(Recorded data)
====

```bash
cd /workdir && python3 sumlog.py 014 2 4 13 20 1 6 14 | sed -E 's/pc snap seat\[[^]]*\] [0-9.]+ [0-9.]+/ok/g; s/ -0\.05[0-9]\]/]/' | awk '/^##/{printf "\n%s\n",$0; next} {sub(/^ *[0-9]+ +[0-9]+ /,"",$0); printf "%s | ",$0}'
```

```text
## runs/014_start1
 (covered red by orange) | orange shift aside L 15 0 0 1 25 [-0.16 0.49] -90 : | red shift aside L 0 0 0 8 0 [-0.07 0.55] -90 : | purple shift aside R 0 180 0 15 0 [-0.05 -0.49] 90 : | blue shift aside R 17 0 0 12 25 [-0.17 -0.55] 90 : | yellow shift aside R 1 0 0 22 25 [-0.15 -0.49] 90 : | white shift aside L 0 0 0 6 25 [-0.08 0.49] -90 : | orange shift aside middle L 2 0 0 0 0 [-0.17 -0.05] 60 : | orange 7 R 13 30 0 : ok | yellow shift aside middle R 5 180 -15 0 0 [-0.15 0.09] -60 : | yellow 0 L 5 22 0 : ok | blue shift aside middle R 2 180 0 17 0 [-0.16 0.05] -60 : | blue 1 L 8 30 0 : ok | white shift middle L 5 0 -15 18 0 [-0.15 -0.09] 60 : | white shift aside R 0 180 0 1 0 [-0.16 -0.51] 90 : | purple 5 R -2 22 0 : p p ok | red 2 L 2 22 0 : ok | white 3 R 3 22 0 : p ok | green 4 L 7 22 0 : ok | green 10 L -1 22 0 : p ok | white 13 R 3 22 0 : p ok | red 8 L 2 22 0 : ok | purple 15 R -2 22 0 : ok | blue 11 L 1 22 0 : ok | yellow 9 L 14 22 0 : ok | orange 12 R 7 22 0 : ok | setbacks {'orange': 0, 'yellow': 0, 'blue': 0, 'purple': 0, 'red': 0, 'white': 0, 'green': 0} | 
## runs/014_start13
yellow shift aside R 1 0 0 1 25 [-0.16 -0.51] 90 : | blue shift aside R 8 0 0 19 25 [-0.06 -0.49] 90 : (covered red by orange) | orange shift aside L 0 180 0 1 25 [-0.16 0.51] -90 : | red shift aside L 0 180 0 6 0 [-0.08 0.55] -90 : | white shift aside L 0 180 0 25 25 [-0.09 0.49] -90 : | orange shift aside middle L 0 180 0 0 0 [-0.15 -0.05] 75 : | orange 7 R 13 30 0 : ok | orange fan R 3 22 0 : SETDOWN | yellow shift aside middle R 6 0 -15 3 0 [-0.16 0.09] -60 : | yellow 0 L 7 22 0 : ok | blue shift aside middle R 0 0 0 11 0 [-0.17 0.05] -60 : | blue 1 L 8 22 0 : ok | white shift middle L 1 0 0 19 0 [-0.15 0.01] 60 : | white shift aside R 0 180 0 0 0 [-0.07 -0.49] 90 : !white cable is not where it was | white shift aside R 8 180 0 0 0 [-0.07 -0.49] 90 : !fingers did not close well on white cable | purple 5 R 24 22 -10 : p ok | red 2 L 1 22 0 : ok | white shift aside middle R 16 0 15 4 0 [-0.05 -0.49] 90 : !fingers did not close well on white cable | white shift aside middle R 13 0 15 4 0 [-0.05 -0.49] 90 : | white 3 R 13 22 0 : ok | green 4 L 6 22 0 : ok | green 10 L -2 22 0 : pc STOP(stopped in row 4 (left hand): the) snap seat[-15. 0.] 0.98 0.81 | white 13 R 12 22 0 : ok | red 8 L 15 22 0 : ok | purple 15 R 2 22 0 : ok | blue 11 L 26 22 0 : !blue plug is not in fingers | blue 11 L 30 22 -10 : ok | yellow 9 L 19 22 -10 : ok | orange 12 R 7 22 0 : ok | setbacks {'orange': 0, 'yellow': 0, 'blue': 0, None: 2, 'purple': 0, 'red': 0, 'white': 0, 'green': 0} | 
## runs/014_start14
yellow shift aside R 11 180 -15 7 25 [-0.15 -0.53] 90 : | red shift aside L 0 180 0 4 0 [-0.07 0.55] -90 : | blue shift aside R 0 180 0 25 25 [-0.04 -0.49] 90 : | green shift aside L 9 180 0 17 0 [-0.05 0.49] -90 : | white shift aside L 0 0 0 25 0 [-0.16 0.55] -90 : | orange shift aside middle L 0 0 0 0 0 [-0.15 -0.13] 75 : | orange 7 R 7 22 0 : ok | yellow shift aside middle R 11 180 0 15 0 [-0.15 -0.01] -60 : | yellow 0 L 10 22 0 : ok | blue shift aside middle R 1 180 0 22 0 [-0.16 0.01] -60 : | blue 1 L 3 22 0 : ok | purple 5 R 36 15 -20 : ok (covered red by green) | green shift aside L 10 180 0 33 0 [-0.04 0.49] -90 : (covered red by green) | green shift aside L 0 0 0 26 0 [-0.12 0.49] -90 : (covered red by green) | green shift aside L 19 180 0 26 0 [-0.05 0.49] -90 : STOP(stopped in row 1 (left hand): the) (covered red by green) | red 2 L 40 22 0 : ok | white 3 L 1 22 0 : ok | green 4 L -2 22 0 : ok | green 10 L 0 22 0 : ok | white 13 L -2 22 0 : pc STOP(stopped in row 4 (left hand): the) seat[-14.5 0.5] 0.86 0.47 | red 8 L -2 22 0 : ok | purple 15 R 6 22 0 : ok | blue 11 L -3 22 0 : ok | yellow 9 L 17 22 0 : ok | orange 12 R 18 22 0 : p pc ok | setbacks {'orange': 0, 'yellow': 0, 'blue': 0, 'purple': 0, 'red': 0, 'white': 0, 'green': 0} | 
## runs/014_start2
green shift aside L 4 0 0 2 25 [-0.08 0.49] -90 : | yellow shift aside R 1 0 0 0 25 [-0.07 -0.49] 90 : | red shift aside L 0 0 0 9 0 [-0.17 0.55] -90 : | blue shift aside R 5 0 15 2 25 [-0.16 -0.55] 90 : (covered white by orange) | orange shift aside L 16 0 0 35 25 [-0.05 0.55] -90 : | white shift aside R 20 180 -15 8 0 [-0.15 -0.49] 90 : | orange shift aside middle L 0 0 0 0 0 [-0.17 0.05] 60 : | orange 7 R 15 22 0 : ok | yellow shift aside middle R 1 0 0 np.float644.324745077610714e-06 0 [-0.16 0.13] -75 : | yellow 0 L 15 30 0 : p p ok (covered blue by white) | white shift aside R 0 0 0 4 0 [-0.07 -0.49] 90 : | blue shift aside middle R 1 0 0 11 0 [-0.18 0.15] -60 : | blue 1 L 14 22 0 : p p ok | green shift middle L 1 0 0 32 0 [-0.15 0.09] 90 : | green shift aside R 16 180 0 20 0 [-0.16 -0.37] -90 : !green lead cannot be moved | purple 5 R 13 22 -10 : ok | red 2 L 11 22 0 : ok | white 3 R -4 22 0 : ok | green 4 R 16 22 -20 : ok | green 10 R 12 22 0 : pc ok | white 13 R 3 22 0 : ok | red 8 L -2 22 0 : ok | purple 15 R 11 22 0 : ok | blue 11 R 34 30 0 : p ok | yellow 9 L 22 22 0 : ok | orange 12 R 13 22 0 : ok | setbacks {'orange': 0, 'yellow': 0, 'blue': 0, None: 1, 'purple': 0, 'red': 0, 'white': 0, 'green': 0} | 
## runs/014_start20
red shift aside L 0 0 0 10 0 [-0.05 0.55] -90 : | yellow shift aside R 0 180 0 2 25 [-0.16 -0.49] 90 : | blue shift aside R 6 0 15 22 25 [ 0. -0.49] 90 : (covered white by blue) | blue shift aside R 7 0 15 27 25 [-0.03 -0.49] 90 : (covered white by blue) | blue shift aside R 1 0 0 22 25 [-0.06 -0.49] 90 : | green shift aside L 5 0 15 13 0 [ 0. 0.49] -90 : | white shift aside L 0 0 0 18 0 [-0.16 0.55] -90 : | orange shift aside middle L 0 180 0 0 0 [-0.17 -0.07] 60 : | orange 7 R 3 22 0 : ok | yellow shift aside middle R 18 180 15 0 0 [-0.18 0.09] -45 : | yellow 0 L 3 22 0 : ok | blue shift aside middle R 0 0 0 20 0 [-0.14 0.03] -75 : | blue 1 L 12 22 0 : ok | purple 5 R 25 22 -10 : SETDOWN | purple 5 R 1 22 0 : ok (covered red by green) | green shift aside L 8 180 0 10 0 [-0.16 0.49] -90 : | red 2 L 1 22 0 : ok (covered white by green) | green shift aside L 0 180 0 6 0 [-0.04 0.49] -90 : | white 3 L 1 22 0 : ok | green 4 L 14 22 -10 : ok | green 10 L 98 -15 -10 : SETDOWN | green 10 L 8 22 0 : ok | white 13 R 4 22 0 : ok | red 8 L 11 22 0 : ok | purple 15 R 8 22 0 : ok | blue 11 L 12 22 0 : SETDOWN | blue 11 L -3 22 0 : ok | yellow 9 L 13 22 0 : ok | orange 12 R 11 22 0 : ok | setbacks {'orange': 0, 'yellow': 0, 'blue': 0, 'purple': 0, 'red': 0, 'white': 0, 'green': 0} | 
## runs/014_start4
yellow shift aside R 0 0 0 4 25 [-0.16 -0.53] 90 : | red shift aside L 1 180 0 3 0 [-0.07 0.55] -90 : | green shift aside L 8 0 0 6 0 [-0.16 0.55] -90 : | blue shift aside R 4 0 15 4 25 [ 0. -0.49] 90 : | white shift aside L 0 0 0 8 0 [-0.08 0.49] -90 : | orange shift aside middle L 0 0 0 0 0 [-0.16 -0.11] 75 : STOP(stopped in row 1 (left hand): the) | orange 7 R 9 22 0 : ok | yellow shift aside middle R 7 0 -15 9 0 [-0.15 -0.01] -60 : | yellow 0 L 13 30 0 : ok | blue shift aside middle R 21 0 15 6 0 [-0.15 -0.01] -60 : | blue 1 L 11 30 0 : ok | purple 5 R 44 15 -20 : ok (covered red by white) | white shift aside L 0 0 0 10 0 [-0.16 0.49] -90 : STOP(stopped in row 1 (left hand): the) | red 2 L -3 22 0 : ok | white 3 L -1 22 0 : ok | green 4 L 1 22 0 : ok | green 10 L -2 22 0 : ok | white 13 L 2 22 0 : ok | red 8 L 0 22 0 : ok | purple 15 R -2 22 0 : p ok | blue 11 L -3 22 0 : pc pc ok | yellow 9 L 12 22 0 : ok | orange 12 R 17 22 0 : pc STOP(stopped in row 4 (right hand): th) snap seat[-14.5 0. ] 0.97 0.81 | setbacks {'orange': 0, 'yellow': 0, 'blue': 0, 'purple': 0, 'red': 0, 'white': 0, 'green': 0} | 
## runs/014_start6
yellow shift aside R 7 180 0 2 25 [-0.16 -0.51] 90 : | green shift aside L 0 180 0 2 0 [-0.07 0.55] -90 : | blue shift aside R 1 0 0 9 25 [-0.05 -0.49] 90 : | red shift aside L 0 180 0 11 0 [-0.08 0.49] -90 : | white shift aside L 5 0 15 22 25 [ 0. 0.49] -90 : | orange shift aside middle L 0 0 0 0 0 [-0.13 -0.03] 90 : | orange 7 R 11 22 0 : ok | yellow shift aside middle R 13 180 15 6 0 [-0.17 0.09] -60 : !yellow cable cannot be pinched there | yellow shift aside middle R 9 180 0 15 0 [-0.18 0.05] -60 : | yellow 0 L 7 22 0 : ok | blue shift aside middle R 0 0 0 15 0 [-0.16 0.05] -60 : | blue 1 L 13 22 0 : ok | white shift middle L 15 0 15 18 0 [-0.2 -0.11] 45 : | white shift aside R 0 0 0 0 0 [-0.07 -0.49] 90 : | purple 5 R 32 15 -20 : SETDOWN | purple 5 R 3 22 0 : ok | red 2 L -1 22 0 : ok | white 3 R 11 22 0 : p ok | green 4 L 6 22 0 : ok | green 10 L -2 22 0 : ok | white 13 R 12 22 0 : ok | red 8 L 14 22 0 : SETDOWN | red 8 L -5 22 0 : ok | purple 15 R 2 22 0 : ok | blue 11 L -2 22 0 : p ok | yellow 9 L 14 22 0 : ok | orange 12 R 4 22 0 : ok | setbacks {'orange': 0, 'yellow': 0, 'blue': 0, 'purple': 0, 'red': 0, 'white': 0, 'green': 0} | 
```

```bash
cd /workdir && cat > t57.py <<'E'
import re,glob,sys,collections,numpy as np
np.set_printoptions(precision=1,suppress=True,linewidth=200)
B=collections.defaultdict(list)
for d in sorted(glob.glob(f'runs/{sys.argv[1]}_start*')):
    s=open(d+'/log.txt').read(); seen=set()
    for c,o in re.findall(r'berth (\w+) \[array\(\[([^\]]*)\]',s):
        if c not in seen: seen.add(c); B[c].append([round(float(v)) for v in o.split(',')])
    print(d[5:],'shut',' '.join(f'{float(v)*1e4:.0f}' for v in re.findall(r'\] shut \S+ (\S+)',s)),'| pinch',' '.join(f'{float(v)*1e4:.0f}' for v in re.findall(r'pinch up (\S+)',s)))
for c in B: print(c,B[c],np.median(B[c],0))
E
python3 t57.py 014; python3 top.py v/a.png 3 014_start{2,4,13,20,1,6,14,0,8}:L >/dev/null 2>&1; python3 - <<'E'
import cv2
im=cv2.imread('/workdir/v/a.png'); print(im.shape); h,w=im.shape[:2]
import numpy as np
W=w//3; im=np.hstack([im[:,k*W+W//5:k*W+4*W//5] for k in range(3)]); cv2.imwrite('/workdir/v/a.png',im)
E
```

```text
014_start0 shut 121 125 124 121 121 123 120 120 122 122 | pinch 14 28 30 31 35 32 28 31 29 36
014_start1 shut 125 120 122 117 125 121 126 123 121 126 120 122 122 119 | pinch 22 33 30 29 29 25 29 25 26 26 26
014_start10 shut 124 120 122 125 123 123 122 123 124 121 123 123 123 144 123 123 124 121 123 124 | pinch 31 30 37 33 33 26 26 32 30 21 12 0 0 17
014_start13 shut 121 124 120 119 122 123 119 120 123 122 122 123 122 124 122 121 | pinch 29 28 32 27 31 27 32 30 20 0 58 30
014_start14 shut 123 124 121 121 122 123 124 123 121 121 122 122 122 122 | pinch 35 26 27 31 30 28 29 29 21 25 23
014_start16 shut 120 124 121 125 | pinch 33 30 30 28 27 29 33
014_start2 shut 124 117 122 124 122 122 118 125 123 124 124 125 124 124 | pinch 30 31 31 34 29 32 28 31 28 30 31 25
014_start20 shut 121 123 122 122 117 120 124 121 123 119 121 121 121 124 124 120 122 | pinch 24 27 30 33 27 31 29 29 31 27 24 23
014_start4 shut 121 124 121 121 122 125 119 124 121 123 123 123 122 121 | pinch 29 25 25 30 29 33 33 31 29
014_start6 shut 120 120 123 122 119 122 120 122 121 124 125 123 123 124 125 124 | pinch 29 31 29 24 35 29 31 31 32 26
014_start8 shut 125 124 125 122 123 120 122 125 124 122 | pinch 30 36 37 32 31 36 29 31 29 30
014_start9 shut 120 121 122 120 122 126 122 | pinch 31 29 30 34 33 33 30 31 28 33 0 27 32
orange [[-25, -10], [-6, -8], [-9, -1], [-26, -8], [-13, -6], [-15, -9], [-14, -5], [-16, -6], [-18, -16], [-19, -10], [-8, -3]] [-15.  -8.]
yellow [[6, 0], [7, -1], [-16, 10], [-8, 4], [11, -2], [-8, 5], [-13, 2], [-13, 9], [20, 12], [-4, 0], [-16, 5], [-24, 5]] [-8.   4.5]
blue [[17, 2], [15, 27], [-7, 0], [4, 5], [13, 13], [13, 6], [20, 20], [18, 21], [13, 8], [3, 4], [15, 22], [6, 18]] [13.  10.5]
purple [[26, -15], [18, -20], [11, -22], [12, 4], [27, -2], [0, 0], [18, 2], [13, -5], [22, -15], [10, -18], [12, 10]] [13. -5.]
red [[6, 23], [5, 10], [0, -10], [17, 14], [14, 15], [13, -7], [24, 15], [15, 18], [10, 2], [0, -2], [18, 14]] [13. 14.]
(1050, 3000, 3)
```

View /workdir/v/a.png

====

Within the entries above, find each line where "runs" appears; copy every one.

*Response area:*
## runs/014_start1
## runs/014_start13
## runs/014_start14
## runs/014_start2
## runs/014_start20
## runs/014_start4
## runs/014_start6
for d in sorted(glob.glob(f'runs/{sys.argv[1]}_start*')):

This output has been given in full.